In 1981, Republicans (with a major assist from conservative Southern Democrats) passed the then-largest tax cut in history. In a striking abandonment of decades of sound tax policy, President Reagan’s cuts overwhelmingly benefitted the ultra-wealthy.
At the same time, the Reagan administration spent trillions on a massive – and thoroughly unnecessary – military buildup.
Despite negligible economic growth from Reagan’s massive tax cuts for the wealthy, the federal debt tripled. As one Reagan and Bush administration official put it, “In the Reagan years, more federal debt was added than in the entire prior history of the United States.”
Then, in 2000, President Bill Clinton left office with historic budget surpluses. The United States was on track to eliminate the entire national debt – yes, all of it – within a decade.
But just a few months before the Sept. 11, 2001, jihadist attacks, newly-elected Republican President George W. Bush slashed taxes on the ultra-wealthy. Any hope of reducing, let alone eliminating, the debt was shattered for decades to come.

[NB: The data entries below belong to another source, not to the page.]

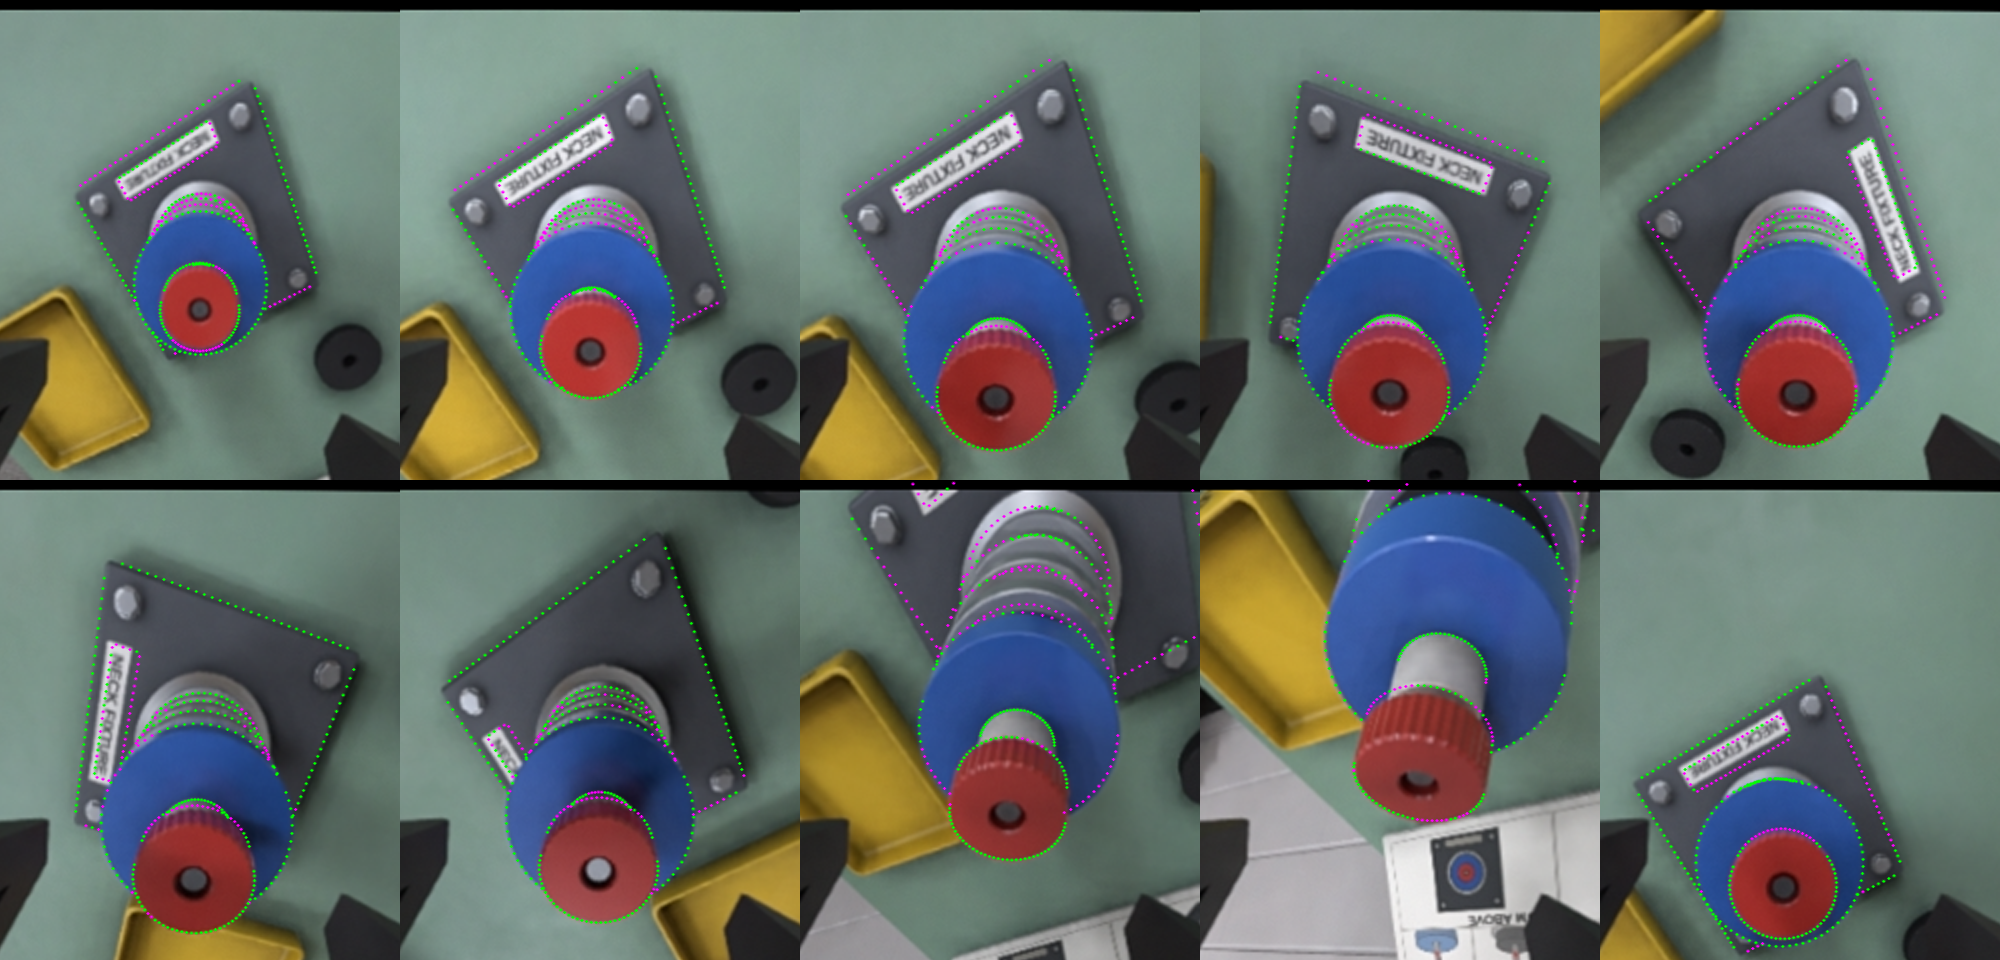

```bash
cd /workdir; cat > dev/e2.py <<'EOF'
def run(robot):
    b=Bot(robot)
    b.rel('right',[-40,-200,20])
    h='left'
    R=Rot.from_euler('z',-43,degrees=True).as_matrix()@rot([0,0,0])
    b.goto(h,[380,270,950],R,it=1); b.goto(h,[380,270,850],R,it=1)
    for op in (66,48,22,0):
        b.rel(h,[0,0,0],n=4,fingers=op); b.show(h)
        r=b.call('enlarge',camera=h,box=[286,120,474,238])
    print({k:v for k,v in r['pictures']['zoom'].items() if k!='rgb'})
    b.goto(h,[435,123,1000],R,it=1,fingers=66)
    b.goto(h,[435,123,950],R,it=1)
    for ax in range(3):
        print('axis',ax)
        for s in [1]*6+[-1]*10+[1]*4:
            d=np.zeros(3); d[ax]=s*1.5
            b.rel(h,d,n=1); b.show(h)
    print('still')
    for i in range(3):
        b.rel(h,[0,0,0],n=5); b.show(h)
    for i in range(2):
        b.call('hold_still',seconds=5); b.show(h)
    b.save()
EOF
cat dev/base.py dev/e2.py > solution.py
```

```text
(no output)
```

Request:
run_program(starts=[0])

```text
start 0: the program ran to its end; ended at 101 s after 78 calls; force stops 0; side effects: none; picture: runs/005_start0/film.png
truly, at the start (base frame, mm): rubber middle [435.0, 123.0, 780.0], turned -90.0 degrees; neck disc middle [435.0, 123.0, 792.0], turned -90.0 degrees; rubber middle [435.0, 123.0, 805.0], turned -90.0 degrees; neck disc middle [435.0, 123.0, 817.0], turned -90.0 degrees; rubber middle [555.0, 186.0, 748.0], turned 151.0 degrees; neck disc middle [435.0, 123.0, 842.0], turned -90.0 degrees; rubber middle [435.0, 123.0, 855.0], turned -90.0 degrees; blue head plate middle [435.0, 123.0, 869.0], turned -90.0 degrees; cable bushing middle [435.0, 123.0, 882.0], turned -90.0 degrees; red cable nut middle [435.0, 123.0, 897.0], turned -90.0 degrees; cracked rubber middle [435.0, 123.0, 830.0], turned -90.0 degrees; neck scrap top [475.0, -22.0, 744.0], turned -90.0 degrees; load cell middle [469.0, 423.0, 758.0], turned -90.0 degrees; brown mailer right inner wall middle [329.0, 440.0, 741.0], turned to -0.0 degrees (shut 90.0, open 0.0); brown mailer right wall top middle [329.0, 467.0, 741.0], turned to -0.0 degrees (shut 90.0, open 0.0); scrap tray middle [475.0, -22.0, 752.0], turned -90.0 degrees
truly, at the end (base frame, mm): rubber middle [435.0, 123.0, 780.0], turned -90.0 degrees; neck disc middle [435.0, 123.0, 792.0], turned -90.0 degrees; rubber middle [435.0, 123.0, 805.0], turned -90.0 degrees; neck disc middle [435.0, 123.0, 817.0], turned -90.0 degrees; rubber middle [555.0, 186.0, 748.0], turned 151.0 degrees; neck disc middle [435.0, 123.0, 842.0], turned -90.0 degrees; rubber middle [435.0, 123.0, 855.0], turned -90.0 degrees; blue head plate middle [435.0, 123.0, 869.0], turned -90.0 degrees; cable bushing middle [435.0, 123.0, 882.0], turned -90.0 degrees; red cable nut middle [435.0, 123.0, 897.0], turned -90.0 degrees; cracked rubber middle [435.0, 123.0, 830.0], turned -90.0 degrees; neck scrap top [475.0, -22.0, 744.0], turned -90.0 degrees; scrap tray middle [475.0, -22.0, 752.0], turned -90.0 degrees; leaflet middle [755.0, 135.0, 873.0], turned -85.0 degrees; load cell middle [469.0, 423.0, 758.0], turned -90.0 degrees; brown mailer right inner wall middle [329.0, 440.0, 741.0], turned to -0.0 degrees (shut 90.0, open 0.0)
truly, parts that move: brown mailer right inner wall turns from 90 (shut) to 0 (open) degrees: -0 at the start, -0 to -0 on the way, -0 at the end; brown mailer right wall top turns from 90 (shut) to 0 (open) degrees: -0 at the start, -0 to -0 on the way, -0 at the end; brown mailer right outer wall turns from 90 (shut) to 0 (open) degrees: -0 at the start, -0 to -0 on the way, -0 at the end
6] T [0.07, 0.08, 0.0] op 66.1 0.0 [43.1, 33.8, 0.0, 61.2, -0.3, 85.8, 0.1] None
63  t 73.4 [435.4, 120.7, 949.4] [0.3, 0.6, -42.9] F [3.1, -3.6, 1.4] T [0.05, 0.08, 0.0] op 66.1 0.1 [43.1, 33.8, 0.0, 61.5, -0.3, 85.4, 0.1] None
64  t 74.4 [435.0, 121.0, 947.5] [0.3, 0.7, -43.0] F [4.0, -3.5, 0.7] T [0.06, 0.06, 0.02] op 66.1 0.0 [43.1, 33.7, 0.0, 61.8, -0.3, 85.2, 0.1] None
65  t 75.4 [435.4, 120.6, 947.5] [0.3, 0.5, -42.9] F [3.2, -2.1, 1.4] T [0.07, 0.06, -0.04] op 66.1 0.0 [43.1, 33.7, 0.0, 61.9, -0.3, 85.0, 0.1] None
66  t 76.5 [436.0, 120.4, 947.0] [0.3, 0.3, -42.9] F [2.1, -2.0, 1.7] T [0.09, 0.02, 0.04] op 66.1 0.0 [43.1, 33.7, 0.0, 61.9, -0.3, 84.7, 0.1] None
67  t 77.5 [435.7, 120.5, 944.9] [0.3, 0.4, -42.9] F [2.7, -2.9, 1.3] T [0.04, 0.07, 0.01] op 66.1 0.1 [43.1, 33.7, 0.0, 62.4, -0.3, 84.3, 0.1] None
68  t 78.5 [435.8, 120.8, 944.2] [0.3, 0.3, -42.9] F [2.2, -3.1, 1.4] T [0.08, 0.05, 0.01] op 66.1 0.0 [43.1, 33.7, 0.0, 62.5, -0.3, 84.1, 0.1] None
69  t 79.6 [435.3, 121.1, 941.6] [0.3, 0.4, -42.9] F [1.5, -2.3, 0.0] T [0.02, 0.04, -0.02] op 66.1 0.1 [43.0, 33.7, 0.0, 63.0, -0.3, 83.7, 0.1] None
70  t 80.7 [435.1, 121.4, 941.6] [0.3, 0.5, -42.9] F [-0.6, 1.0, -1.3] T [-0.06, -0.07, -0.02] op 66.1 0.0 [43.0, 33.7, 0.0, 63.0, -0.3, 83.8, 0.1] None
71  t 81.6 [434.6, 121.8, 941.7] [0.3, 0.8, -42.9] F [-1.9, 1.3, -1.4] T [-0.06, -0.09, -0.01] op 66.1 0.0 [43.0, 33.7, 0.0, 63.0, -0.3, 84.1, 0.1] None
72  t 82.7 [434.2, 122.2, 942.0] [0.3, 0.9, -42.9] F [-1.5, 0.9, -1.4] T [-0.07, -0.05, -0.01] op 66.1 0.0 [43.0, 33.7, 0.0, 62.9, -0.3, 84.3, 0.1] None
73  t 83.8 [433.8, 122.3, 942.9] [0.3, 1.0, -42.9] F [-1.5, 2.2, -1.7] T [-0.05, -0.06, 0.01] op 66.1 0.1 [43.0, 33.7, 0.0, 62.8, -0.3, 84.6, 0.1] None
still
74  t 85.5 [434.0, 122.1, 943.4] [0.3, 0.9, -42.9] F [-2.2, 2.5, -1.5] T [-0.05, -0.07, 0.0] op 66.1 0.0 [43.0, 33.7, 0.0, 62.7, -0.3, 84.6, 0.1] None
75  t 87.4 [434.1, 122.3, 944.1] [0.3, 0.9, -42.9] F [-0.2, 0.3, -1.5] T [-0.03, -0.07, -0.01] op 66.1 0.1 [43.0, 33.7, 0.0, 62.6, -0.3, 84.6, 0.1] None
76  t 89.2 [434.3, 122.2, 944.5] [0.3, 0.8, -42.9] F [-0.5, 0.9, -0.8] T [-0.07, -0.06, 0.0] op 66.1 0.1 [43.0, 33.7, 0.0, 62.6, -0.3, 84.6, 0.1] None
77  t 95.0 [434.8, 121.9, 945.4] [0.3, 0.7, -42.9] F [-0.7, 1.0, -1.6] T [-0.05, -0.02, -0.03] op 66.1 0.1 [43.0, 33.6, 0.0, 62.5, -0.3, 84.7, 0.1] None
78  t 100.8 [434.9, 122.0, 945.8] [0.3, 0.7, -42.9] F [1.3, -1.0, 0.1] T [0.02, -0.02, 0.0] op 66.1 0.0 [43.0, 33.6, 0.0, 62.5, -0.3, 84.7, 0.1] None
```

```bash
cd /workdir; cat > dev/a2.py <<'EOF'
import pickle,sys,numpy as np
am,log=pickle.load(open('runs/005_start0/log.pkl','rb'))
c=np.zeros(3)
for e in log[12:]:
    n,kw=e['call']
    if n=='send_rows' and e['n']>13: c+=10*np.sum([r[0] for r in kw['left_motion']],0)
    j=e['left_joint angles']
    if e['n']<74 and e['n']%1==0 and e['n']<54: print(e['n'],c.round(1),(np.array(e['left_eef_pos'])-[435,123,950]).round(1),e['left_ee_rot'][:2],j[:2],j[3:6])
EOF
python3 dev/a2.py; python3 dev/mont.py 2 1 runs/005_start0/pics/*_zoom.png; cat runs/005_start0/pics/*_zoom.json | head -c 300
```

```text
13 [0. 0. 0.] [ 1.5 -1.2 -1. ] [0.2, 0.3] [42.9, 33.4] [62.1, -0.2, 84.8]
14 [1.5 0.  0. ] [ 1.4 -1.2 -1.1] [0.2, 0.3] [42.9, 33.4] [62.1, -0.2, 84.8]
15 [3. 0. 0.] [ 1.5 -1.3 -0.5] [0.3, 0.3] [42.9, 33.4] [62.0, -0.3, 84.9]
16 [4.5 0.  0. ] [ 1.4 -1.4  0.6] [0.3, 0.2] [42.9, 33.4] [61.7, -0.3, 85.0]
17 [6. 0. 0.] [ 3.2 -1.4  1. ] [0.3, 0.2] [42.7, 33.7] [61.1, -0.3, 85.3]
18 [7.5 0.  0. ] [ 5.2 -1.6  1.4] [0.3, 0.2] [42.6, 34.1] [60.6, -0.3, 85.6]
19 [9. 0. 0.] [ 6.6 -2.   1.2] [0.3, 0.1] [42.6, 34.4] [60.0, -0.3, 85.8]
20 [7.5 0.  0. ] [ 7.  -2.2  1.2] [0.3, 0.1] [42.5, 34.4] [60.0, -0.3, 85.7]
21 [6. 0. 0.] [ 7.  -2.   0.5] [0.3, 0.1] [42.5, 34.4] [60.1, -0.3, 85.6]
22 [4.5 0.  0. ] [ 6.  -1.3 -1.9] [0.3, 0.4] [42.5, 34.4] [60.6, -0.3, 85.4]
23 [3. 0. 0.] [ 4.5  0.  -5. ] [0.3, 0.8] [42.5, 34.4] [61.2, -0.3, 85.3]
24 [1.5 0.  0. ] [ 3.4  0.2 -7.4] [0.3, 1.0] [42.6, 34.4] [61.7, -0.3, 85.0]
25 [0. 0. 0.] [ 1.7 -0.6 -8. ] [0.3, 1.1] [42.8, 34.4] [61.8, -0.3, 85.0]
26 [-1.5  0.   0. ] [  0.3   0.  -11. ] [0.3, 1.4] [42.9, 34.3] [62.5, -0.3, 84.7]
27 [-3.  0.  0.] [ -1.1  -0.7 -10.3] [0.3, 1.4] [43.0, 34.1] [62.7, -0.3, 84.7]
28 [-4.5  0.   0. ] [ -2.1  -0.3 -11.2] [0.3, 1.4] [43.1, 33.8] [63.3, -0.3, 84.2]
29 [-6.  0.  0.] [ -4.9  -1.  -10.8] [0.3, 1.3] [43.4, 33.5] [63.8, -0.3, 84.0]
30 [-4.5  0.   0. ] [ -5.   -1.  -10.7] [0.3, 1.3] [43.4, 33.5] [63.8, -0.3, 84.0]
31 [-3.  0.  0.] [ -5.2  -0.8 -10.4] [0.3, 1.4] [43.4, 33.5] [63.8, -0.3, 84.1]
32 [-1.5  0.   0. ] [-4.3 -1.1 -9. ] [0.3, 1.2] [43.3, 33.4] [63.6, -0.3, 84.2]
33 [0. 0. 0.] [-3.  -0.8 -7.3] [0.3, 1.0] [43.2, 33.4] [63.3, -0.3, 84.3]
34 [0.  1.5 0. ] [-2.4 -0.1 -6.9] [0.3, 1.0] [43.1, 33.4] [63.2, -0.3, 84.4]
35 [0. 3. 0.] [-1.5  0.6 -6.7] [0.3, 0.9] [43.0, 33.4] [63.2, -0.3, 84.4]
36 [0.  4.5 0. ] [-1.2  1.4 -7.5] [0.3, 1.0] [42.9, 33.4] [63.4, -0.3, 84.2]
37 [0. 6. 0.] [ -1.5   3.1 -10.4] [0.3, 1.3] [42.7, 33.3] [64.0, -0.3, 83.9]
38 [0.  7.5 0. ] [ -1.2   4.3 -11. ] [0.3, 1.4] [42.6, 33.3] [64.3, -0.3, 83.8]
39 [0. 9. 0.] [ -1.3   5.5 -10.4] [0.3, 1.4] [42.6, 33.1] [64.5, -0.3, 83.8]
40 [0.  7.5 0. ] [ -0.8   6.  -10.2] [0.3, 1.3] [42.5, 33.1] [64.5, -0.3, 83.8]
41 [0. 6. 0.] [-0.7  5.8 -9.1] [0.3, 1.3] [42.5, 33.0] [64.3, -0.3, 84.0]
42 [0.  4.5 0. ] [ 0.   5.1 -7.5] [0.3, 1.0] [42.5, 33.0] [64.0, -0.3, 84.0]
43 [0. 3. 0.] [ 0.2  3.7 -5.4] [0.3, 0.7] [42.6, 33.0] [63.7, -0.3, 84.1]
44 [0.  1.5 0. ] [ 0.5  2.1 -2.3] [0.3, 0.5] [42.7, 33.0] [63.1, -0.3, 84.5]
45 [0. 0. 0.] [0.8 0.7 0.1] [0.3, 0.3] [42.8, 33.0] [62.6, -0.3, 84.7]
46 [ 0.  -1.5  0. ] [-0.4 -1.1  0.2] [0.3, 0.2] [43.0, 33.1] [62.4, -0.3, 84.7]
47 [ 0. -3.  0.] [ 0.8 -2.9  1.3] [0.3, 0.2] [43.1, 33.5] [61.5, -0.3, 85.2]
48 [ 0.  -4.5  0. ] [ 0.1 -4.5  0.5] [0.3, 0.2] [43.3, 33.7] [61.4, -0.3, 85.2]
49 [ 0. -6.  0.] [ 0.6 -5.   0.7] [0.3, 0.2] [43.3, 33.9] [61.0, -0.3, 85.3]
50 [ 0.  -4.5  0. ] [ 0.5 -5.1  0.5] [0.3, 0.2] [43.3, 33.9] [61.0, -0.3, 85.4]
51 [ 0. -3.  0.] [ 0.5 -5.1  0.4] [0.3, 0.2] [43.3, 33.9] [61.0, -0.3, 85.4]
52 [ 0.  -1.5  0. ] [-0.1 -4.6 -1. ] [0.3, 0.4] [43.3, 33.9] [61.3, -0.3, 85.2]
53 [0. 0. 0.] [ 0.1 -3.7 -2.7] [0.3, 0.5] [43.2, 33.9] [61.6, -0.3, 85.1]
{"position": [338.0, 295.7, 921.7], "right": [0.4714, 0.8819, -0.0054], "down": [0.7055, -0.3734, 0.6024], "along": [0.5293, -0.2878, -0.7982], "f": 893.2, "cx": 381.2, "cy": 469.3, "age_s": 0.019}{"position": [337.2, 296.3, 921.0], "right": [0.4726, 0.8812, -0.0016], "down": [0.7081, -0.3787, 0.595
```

Bush then launched a tragically unnecessary multi-trillion-dollar war of choice, swelling the debt even further.
Now, in the face of conservative historical revisionism, let’s be clear: Clinton’s record budget surpluses are a product of Democrats’ 1993 tax increase on the wealthy, coupled with the booming economy that followed. Republicans who claim that the 1997 passage of (yet more) GOP tax cuts for the wealthy led to the historic Clinton-era surpluses need to check the math.
As noted, the American economy, buoyed by the internet revolution, climbed to soaring heights in the years after Clinton and the Democrats raised taxes on the wealthy. This is a critical lesson that Reagan, Bush and Trump-style “supply-siders” apparently have yet to learn.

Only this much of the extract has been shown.